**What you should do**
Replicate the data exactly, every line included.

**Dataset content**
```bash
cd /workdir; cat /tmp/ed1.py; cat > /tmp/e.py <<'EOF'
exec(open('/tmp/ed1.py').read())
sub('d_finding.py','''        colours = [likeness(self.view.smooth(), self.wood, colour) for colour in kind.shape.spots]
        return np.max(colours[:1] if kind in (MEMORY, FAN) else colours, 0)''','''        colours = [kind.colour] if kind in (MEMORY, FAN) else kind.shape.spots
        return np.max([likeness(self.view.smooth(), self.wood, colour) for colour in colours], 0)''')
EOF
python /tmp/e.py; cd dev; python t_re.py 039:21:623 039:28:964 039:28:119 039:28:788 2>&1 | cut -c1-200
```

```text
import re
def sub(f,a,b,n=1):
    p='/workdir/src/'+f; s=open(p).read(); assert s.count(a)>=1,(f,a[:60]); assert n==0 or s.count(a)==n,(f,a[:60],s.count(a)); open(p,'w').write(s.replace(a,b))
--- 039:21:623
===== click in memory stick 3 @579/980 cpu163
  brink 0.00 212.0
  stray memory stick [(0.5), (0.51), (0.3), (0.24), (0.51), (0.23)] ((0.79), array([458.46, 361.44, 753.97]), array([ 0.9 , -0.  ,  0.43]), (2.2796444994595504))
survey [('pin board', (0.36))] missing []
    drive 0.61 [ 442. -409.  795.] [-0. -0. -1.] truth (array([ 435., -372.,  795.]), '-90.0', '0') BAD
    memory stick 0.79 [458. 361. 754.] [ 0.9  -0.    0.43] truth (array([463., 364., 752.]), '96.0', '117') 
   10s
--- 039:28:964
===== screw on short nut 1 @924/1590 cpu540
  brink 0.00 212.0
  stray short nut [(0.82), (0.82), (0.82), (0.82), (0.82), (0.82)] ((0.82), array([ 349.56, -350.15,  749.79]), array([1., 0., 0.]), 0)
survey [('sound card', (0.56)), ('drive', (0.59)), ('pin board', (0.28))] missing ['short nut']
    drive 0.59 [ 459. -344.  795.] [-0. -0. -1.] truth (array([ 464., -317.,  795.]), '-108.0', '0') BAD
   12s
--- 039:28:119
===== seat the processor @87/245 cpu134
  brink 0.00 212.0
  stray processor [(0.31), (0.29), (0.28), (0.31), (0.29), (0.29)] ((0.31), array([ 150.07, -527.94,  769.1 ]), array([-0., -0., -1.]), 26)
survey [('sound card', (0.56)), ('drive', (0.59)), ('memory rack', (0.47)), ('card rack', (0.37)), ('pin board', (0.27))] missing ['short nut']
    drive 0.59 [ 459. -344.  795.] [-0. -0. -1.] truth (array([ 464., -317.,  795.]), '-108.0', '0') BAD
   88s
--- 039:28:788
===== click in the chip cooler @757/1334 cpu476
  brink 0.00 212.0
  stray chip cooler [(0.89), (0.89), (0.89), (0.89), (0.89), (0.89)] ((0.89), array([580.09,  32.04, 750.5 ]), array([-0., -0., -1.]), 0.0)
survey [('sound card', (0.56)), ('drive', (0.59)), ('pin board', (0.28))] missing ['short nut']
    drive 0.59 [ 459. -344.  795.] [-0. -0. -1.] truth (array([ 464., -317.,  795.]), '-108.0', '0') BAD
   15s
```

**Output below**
```bash
cd /workdir; cat /tmp/ed1.py; cat > /tmp/e.py <<'EOF'
exec(open('/tmp/ed1.py').read())
sub('d_finding.py','''        colours = [likeness(self.view.smooth(), self.wood, colour) for colour in kind.shape.spots]
        return np.max(colours[:1] if kind in (MEMORY, FAN) else colours, 0)''','''        colours = [kind.colour] if kind in (MEMORY, FAN) else kind.shape.spots
        return np.max([likeness(self.view.smooth(), self.wood, colour) for colour in colours], 0)''')
EOF
python /tmp/e.py; cd dev; python t_re.py 039:21:623 039:28:964 039:28:119 039:28:788 2>&1 | cut -c1-200
```

```text
import re
def sub(f,a,b,n=1):
    p='/workdir/src/'+f; s=open(p).read(); assert s.count(a)>=1,(f,a[:60]); assert n==0 or s.count(a)==n,(f,a[:60],s.count(a)); open(p,'w').write(s.replace(a,b))
--- 039:21:623
===== click in memory stick 3 @579/980 cpu163
  brink 0.00 212.0
  stray memory stick [(0.5), (0.51), (0.3), (0.24), (0.51), (0.23)] ((0.79), array([458.46, 361.44, 753.97]), array([ 0.9 , -0.  ,  0.43]), (2.2796444994595504))
survey [('pin board', (0.36))] missing []
    drive 0.61 [ 442. -409.  795.] [-0. -0. -1.] truth (array([ 435., -372.,  795.]), '-90.0', '0') BAD
    memory stick 0.79 [458. 361. 754.] [ 0.9  -0.    0.43] truth (array([463., 364., 752.]), '96.0', '117') 
   10s
--- 039:28:964
===== screw on short nut 1 @924/1590 cpu540
  brink 0.00 212.0
  stray short nut [(0.82), (0.82), (0.82), (0.82), (0.82), (0.82)] ((0.82), array([ 349.56, -350.15,  749.79]), array([1., 0., 0.]), 0)
survey [('sound card', (0.56)), ('drive', (0.59)), ('pin board', (0.28))] missing ['short nut']
    drive 0.59 [ 459. -344.  795.] [-0. -0. -1.] truth (array([ 464., -317.,  795.]), '-108.0', '0') BAD
   12s
--- 039:28:119
===== seat the processor @87/245 cpu134
  brink 0.00 212.0
  stray processor [(0.31), (0.29), (0.28), (0.31), (0.29), (0.29)] ((0.31), array([ 150.07, -527.94,  769.1 ]), array([-0., -0., -1.]), 26)
survey [('sound card', (0.56)), ('drive', (0.59)), ('memory rack', (0.47)), ('card rack', (0.37)), ('pin board', (0.27))] missing ['short nut']
    drive 0.59 [ 459. -344.  795.] [-0. -0. -1.] truth (array([ 464., -317.,  795.]), '-108.0', '0') BAD
   88s
--- 039:28:788
===== click in the chip cooler @757/1334 cpu476
  brink 0.00 212.0
  stray chip cooler [(0.89), (0.89), (0.89), (0.89), (0.89), (0.89)] ((0.89), array([580.09,  32.04, 750.5 ]), array([-0., -0., -1.]), 0.0)
survey [('sound card', (0.56)), ('drive', (0.59)), ('pin board', (0.28))] missing ['short nut']
    drive 0.59 [ 459. -344.  795.] [-0. -0. -1.] truth (array([ 464., -317.,  795.]), '-108.0', '0') BAD
   15s
```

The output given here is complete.